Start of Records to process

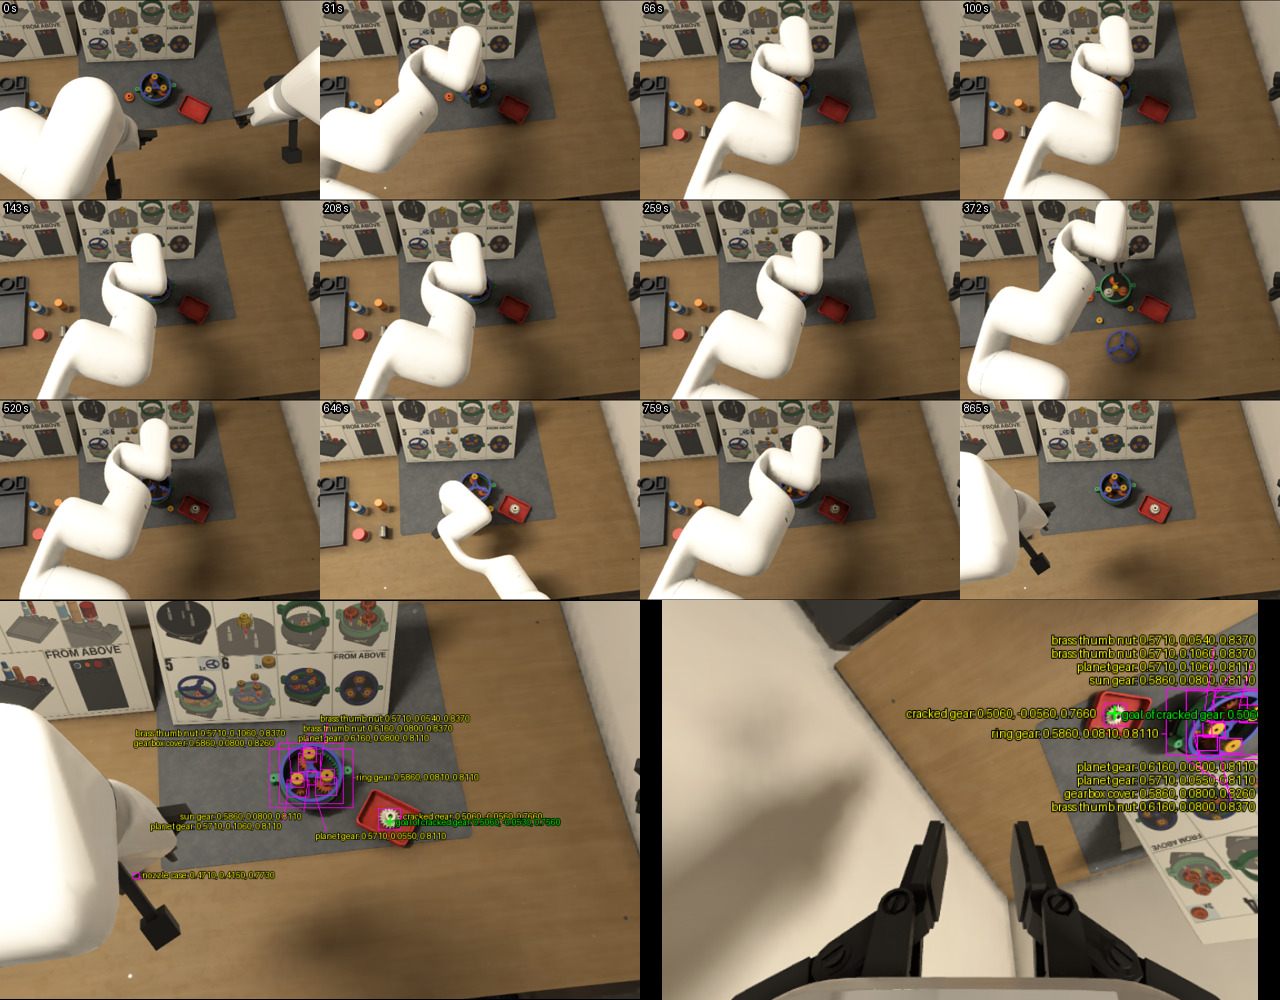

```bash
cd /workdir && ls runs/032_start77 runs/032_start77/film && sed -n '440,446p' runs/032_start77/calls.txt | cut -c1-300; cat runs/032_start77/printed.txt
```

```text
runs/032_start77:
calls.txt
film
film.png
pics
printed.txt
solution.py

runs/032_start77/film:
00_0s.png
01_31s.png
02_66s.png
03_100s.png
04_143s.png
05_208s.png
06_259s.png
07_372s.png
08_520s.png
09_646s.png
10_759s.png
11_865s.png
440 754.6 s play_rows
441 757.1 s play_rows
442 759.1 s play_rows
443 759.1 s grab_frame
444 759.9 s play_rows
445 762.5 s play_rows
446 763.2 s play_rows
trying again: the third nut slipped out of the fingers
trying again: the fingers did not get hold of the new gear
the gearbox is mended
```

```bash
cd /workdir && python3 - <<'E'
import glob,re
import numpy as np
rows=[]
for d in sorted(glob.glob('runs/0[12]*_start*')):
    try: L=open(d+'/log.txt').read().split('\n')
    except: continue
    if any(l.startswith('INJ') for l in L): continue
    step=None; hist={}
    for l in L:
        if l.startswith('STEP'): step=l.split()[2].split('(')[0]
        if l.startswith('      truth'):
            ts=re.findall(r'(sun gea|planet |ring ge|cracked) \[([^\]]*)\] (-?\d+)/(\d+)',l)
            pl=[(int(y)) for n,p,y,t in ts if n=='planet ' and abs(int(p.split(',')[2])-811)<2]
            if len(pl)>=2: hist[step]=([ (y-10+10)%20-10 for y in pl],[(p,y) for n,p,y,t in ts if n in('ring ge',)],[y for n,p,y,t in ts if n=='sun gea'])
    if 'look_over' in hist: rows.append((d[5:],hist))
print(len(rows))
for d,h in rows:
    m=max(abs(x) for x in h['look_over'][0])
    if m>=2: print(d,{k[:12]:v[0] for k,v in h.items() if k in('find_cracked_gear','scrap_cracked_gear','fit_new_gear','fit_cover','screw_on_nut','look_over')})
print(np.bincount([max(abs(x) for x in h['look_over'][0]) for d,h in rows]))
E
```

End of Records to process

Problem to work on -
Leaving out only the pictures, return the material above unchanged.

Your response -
```bash
cd /workdir && ls runs/032_start77 runs/032_start77/film && sed -n '440,446p' runs/032_start77/calls.txt | cut -c1-300; cat runs/032_start77/printed.txt
```

```text
runs/032_start77:
calls.txt
film
film.png
pics
printed.txt
solution.py

runs/032_start77/film:
00_0s.png
01_31s.png
02_66s.png
03_100s.png
04_143s.png
05_208s.png
06_259s.png
07_372s.png
08_520s.png
09_646s.png
10_759s.png
11_865s.png
440 754.6 s play_rows
441 757.1 s play_rows
442 759.1 s play_rows
443 759.1 s grab_frame
444 759.9 s play_rows
445 762.5 s play_rows
446 763.2 s play_rows
trying again: the third nut slipped out of the fingers
trying again: the fingers did not get hold of the new gear
the gearbox is mended
```

```bash
cd /workdir && python3 - <<'E'
import glob,re
import numpy as np
rows=[]
for d in sorted(glob.glob('runs/0[12]*_start*')):
    try: L=open(d+'/log.txt').read().split('\n')
    except: continue
    if any(l.startswith('INJ') for l in L): continue
    step=None; hist={}
    for l in L:
        if l.startswith('STEP'): step=l.split()[2].split('(')[0]
        if l.startswith('      truth'):
            ts=re.findall(r'(sun gea|planet |ring ge|cracked) \[([^\]]*)\] (-?\d+)/(\d+)',l)
            pl=[(int(y)) for n,p,y,t in ts if n=='planet ' and abs(int(p.split(',')[2])-811)<2]
            if len(pl)>=2: hist[step]=([ (y-10+10)%20-10 for y in pl],[(p,y) for n,p,y,t in ts if n in('ring ge',)],[y for n,p,y,t in ts if n=='sun gea'])
    if 'look_over' in hist: rows.append((d[5:],hist))
print(len(rows))
for d,h in rows:
    m=max(abs(x) for x in h['look_over'][0])
    if m>=2: print(d,{k[:12]:v[0] for k,v in h.items() if k in('find_cracked_gear','scrap_cracked_gear','fit_new_gear','fit_cover','screw_on_nut','look_over')})
print(np.bincount([max(abs(x) for x in h['look_over'][0]) for d,h in rows]))
E
```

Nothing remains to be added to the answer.